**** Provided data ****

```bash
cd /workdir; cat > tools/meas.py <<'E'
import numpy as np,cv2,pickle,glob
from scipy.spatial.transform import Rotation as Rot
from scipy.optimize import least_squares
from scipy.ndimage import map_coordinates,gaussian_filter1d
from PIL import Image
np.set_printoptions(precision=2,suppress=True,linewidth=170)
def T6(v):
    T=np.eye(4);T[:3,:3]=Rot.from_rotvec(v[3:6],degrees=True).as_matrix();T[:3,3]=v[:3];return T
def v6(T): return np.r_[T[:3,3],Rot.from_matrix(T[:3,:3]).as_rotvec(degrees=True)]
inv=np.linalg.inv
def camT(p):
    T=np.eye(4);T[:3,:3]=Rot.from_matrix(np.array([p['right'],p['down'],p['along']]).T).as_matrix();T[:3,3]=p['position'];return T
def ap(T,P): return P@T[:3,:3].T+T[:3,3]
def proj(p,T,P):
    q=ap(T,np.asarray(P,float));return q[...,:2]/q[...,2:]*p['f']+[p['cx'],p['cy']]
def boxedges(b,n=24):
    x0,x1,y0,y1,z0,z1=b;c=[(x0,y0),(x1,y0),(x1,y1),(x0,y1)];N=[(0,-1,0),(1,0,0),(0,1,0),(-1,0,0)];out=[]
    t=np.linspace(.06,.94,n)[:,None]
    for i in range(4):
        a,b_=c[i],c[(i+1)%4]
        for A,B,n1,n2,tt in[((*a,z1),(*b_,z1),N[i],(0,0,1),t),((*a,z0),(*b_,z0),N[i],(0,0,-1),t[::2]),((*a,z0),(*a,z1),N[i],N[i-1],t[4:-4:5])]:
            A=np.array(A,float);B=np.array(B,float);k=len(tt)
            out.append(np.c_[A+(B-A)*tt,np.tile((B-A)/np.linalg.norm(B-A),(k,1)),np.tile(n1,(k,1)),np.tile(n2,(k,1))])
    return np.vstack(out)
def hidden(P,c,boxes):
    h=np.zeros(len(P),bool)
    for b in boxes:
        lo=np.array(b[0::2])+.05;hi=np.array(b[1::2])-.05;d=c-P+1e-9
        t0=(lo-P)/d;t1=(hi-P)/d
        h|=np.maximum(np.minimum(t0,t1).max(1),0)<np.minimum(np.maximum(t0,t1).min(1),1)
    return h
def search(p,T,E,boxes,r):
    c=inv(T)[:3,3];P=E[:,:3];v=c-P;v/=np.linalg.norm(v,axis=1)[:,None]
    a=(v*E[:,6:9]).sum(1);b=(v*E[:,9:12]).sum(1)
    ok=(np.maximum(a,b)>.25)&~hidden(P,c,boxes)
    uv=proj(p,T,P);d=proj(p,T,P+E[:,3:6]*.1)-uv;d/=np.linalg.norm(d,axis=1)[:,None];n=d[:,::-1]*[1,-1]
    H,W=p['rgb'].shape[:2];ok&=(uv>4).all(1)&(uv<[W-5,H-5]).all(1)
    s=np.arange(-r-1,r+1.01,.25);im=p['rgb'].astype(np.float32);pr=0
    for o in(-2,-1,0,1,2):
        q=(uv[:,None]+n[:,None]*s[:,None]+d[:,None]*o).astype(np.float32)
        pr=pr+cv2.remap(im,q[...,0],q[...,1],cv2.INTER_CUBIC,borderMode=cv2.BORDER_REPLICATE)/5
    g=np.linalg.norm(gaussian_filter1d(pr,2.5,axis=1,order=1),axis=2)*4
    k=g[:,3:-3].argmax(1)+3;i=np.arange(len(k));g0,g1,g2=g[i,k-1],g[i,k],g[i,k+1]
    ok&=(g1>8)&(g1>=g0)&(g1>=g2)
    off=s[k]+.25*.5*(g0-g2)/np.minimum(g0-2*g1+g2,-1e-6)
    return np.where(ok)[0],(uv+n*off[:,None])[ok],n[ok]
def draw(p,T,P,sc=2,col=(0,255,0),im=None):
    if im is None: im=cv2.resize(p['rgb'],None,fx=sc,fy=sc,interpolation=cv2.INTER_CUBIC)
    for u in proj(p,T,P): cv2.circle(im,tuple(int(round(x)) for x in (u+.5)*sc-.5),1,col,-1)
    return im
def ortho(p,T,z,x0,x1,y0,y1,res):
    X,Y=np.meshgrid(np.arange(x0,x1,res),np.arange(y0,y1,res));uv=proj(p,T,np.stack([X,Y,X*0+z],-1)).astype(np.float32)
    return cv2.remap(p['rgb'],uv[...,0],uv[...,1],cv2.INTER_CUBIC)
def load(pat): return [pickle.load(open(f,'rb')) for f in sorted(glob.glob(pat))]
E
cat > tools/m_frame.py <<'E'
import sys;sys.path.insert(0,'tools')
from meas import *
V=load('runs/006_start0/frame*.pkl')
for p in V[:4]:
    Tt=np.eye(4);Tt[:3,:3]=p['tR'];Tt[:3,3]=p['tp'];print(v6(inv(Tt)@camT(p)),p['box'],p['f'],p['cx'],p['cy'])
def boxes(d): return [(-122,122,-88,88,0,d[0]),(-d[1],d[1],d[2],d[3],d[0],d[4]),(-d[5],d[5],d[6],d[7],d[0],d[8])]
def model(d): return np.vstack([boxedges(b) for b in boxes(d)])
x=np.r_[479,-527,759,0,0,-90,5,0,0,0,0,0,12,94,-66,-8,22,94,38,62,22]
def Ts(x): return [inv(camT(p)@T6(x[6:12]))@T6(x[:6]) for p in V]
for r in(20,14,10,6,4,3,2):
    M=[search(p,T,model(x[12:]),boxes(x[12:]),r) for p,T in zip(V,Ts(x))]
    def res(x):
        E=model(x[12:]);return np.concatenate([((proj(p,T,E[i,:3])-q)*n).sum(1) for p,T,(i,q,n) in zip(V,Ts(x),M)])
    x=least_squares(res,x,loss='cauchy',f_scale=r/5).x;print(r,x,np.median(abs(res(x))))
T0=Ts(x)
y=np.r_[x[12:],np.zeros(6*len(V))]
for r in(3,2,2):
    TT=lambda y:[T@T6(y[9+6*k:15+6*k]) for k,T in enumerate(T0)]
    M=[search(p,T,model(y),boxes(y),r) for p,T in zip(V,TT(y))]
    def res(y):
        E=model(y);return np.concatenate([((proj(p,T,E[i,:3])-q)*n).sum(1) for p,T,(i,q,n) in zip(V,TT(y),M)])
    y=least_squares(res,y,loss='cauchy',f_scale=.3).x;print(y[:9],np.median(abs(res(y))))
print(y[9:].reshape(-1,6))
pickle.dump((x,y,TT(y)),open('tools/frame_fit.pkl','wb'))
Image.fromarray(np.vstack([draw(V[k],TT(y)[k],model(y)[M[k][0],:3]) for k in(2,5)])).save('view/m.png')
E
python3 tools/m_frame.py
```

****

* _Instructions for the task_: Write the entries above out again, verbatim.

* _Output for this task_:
```bash
cd /workdir; cat > tools/meas.py <<'E'
import numpy as np,cv2,pickle,glob
from scipy.spatial.transform import Rotation as Rot
from scipy.optimize import least_squares
from scipy.ndimage import map_coordinates,gaussian_filter1d
from PIL import Image
np.set_printoptions(precision=2,suppress=True,linewidth=170)
def T6(v):
    T=np.eye(4);T[:3,:3]=Rot.from_rotvec(v[3:6],degrees=True).as_matrix();T[:3,3]=v[:3];return T
def v6(T): return np.r_[T[:3,3],Rot.from_matrix(T[:3,:3]).as_rotvec(degrees=True)]
inv=np.linalg.inv
def camT(p):
    T=np.eye(4);T[:3,:3]=Rot.from_matrix(np.array([p['right'],p['down'],p['along']]).T).as_matrix();T[:3,3]=p['position'];return T
def ap(T,P): return P@T[:3,:3].T+T[:3,3]
def proj(p,T,P):
    q=ap(T,np.asarray(P,float));return q[...,:2]/q[...,2:]*p['f']+[p['cx'],p['cy']]
def boxedges(b,n=24):
    x0,x1,y0,y1,z0,z1=b;c=[(x0,y0),(x1,y0),(x1,y1),(x0,y1)];N=[(0,-1,0),(1,0,0),(0,1,0),(-1,0,0)];out=[]
    t=np.linspace(.06,.94,n)[:,None]
    for i in range(4):
        a,b_=c[i],c[(i+1)%4]
        for A,B,n1,n2,tt in[((*a,z1),(*b_,z1),N[i],(0,0,1),t),((*a,z0),(*b_,z0),N[i],(0,0,-1),t[::2]),((*a,z0),(*a,z1),N[i],N[i-1],t[4:-4:5])]:
            A=np.array(A,float);B=np.array(B,float);k=len(tt)
            out.append(np.c_[A+(B-A)*tt,np.tile((B-A)/np.linalg.norm(B-A),(k,1)),np.tile(n1,(k,1)),np.tile(n2,(k,1))])
    return np.vstack(out)
def hidden(P,c,boxes):
    h=np.zeros(len(P),bool)
    for b in boxes:
        lo=np.array(b[0::2])+.05;hi=np.array(b[1::2])-.05;d=c-P+1e-9
        t0=(lo-P)/d;t1=(hi-P)/d
        h|=np.maximum(np.minimum(t0,t1).max(1),0)<np.minimum(np.maximum(t0,t1).min(1),1)
    return h
def search(p,T,E,boxes,r):
    c=inv(T)[:3,3];P=E[:,:3];v=c-P;v/=np.linalg.norm(v,axis=1)[:,None]
    a=(v*E[:,6:9]).sum(1);b=(v*E[:,9:12]).sum(1)
    ok=(np.maximum(a,b)>.25)&~hidden(P,c,boxes)
    uv=proj(p,T,P);d=proj(p,T,P+E[:,3:6]*.1)-uv;d/=np.linalg.norm(d,axis=1)[:,None];n=d[:,::-1]*[1,-1]
    H,W=p['rgb'].shape[:2];ok&=(uv>4).all(1)&(uv<[W-5,H-5]).all(1)
    s=np.arange(-r-1,r+1.01,.25);im=p['rgb'].astype(np.float32);pr=0
    for o in(-2,-1,0,1,2):
        q=(uv[:,None]+n[:,None]*s[:,None]+d[:,None]*o).astype(np.float32)
        pr=pr+cv2.remap(im,q[...,0],q[...,1],cv2.INTER_CUBIC,borderMode=cv2.BORDER_REPLICATE)/5
    g=np.linalg.norm(gaussian_filter1d(pr,2.5,axis=1,order=1),axis=2)*4
    k=g[:,3:-3].argmax(1)+3;i=np.arange(len(k));g0,g1,g2=g[i,k-1],g[i,k],g[i,k+1]
    ok&=(g1>8)&(g1>=g0)&(g1>=g2)
    off=s[k]+.25*.5*(g0-g2)/np.minimum(g0-2*g1+g2,-1e-6)
    return np.where(ok)[0],(uv+n*off[:,None])[ok],n[ok]
def draw(p,T,P,sc=2,col=(0,255,0),im=None):
    if im is None: im=cv2.resize(p['rgb'],None,fx=sc,fy=sc,interpolation=cv2.INTER_CUBIC)
    for u in proj(p,T,P): cv2.circle(im,tuple(int(round(x)) for x in (u+.5)*sc-.5),1,col,-1)
    return im
def ortho(p,T,z,x0,x1,y0,y1,res):
    X,Y=np.meshgrid(np.arange(x0,x1,res),np.arange(y0,y1,res));uv=proj(p,T,np.stack([X,Y,X*0+z],-1)).astype(np.float32)
    return cv2.remap(p['rgb'],uv[...,0],uv[...,1],cv2.INTER_CUBIC)
def load(pat): return [pickle.load(open(f,'rb')) for f in sorted(glob.glob(pat))]
E
cat > tools/m_frame.py <<'E'
import sys;sys.path.insert(0,'tools')
from meas import *
V=load('runs/006_start0/frame*.pkl')
for p in V[:4]:
    Tt=np.eye(4);Tt[:3,:3]=p['tR'];Tt[:3,3]=p['tp'];print(v6(inv(Tt)@camT(p)),p['box'],p['f'],p['cx'],p['cy'])
def boxes(d): return [(-122,122,-88,88,0,d[0]),(-d[1],d[1],d[2],d[3],d[0],d[4]),(-d[5],d[5],d[6],d[7],d[0],d[8])]
def model(d): return np.vstack([boxedges(b) for b in boxes(d)])
x=np.r_[479,-527,759,0,0,-90,5,0,0,0,0,0,12,94,-66,-8,22,94,38,62,22]
def Ts(x): return [inv(camT(p)@T6(x[6:12]))@T6(x[:6]) for p in V]
for r in(20,14,10,6,4,3,2):
    M=[search(p,T,model(x[12:]),boxes(x[12:]),r) for p,T in zip(V,Ts(x))]
    def res(x):
        E=model(x[12:]);return np.concatenate([((proj(p,T,E[i,:3])-q)*n).sum(1) for p,T,(i,q,n) in zip(V,Ts(x),M)])
    x=least_squares(res,x,loss='cauchy',f_scale=r/5).x;print(r,x,np.median(abs(res(x))))
T0=Ts(x)
y=np.r_[x[12:],np.zeros(6*len(V))]
for r in(3,2,2):
    TT=lambda y:[T@T6(y[9+6*k:15+6*k]) for k,T in enumerate(T0)]
    M=[search(p,T,model(y),boxes(y),r) for p,T in zip(V,TT(y))]
    def res(y):
        E=model(y);return np.concatenate([((proj(p,T,E[i,:3])-q)*n).sum(1) for p,T,(i,q,n) in zip(V,TT(y),M)])
    y=least_squares(res,y,loss='cauchy',f_scale=.3).x;print(y[:9],np.median(abs(res(y))))
print(y[9:].reshape(-1,6))
pickle.dump((x,y,TT(y)),open('tools/frame_fit.pkl','wb'))
Image.fromarray(np.vstack([draw(V[k],TT(y)[k],model(y)[M[k][0],:3]) for k in(2,5)])).save('view/m.png')
E
python3 tools/m_frame.py
```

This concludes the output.